The conviction is for murder; the punishment, ten years in the penitentiary.

The testimony for the state shows that the appellant went from his farm to the Sitton farm and later while he, Sitton, and others were in the field, the deceased, who lived on an adjoining farm, came to see about the water pump which he owned jointly with Sitton. When they returned from the field, Sitton talked with the deceased at the pump house, then appellant came and the deceased spoke to him, and appellant said “My old cussing buddy;” the deceased did not respond, and appellant then said, “My old cussing buddy. You won’t do that again,” and the deceased replied, “Let’s don’t go into it or get into it,” and then appellant shot the deceased in the side with a pistol, and turned and walked up the road to his home. It was further shown that the deceased did not have any weapon or make any sudden movements with his hands or advance toward appellant before he was shot. Appellant’s written confession which was introduced in evidence states that he shot the deceased one time with a pistol.
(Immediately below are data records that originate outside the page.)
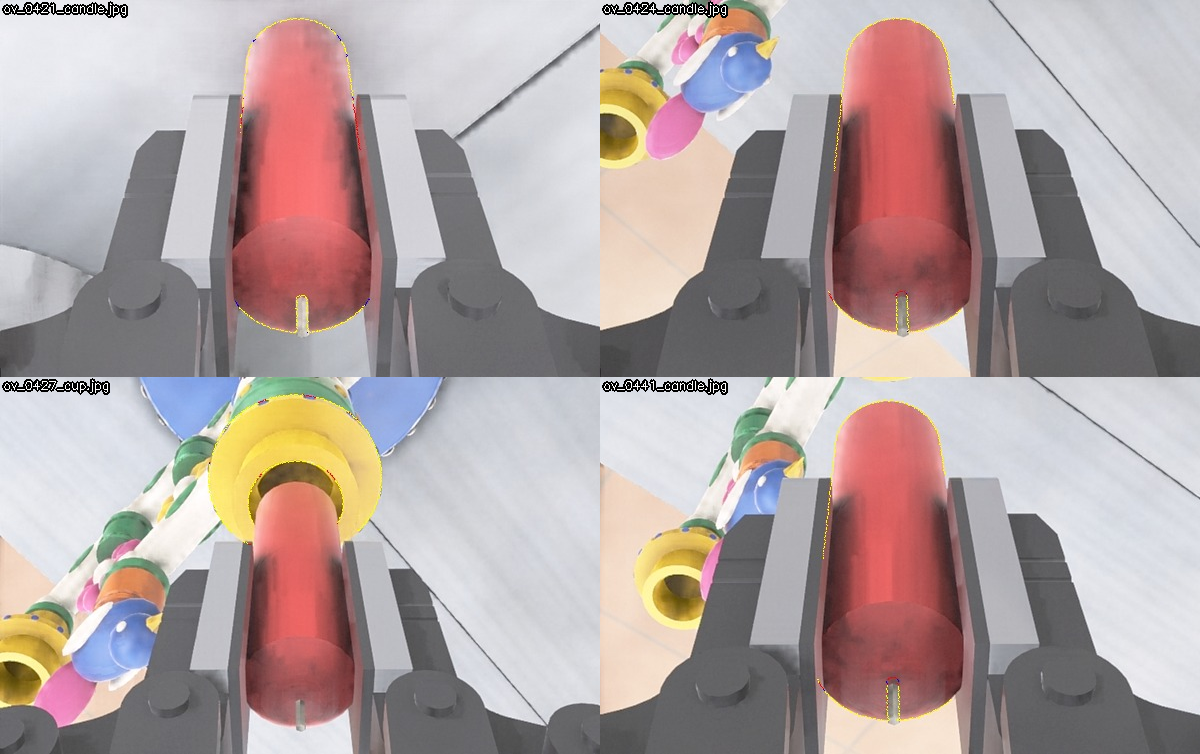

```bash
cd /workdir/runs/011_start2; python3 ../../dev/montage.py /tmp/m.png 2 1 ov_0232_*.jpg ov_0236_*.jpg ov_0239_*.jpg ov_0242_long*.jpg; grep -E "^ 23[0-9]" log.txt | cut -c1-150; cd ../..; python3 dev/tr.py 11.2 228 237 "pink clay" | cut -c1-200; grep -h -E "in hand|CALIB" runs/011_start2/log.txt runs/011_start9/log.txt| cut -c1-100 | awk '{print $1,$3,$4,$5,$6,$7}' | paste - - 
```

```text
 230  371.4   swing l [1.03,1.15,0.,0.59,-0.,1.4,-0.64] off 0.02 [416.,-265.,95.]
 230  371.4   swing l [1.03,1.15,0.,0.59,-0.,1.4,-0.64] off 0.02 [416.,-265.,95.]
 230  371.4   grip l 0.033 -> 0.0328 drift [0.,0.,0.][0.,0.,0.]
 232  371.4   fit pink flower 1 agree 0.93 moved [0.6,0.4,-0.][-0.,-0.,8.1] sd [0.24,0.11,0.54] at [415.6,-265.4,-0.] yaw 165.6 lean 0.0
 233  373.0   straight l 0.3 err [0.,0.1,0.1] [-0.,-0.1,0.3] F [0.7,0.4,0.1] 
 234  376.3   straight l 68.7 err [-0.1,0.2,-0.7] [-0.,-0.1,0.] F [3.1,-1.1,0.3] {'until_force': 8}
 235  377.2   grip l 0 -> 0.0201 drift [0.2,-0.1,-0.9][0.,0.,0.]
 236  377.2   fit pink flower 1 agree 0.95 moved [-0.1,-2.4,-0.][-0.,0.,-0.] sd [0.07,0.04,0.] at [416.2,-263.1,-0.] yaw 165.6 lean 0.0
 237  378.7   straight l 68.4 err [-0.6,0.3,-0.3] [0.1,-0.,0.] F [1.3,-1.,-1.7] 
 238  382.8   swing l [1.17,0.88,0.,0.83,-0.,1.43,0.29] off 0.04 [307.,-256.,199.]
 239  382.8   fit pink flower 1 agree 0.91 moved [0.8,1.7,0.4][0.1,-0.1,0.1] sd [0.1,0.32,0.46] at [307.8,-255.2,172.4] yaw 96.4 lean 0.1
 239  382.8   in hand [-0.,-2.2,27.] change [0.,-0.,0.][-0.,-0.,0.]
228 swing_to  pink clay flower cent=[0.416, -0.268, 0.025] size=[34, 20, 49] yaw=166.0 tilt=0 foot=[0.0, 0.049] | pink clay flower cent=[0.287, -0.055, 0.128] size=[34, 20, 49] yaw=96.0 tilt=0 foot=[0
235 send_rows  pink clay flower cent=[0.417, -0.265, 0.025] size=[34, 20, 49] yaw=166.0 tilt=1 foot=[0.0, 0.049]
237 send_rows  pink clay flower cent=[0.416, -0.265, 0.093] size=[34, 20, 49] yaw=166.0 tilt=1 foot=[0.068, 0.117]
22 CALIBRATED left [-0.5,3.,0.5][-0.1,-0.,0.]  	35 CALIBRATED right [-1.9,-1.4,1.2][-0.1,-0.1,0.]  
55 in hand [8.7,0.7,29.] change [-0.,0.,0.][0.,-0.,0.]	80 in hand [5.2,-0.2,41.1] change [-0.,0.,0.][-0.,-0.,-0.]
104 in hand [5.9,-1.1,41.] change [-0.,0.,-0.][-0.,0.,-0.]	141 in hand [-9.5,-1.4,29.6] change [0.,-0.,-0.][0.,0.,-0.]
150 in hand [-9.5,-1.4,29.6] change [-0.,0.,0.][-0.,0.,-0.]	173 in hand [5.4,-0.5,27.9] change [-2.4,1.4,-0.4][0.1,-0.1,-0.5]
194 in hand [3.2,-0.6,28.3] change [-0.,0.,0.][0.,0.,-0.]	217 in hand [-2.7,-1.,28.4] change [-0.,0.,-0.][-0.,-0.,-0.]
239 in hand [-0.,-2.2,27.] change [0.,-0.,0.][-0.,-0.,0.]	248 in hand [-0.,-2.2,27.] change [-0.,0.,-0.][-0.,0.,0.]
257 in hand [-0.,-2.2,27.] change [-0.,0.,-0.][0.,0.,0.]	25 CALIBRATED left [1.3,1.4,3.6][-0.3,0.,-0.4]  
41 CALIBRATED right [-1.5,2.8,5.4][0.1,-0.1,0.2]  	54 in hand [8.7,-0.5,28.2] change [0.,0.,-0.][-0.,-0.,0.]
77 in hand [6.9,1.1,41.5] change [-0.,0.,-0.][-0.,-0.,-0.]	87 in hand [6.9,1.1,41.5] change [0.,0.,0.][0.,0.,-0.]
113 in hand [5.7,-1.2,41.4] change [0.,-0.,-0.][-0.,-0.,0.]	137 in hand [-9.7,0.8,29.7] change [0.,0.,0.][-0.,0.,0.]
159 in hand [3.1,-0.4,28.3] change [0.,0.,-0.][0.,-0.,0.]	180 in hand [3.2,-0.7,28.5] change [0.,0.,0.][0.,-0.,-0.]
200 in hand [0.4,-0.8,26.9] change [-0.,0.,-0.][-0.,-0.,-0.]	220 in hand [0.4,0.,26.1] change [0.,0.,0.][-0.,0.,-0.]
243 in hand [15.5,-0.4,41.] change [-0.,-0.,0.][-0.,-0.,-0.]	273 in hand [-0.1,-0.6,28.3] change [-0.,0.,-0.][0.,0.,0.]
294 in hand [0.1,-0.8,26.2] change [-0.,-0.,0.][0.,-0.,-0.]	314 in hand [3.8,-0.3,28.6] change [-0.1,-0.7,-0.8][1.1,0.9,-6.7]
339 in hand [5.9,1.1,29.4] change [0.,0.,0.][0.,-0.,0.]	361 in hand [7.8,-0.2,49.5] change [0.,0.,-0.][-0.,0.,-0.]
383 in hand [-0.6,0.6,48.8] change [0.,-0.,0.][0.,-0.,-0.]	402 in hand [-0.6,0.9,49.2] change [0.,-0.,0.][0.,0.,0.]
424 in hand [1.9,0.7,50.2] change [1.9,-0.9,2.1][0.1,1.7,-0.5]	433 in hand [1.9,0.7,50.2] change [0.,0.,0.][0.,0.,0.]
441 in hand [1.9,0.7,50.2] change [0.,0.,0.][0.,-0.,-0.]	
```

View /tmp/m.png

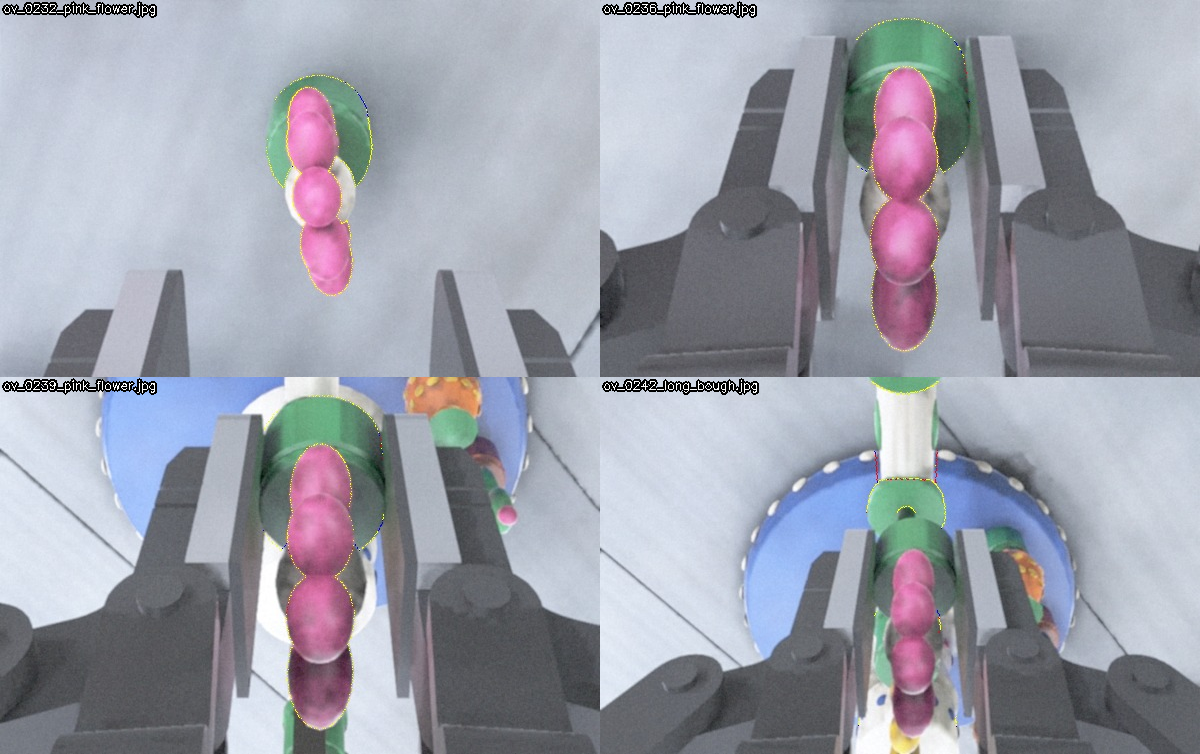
Appellant, while testifying in his own behalf, stated that deceased for a long time had allowed his cattle to pass through the fence between them and damage his crops, refused to keep them out, declined to repair the fence, and had threatened to kill him many times when he drove his cattle- back and asked him about fixing the fence; that he had insulted his wife and threatened to kill his family; that he had cursed him many times; and that numerous persons had told him of threats that he had made against his life.

Appellant further testified that he went to the Sitton place to inquire about an electric fence charger and carried the pistol along because he was afraid of the deceased. When he saw the deceased at the pump house, he said, “Well, you have followed me down here to give me a cussing, haven’t you?”, and the de*98ceased then “went to his pocket, throwed his arm up,” and said, “Now listen here, by God, Rhee,” and he (appellant) “jerked” his pistol out and that it accidentally fired; that he did not intend to kill the deceased, but wanted to keep him off of him until he could get away, and when his pistol fired, he went immediately to his home.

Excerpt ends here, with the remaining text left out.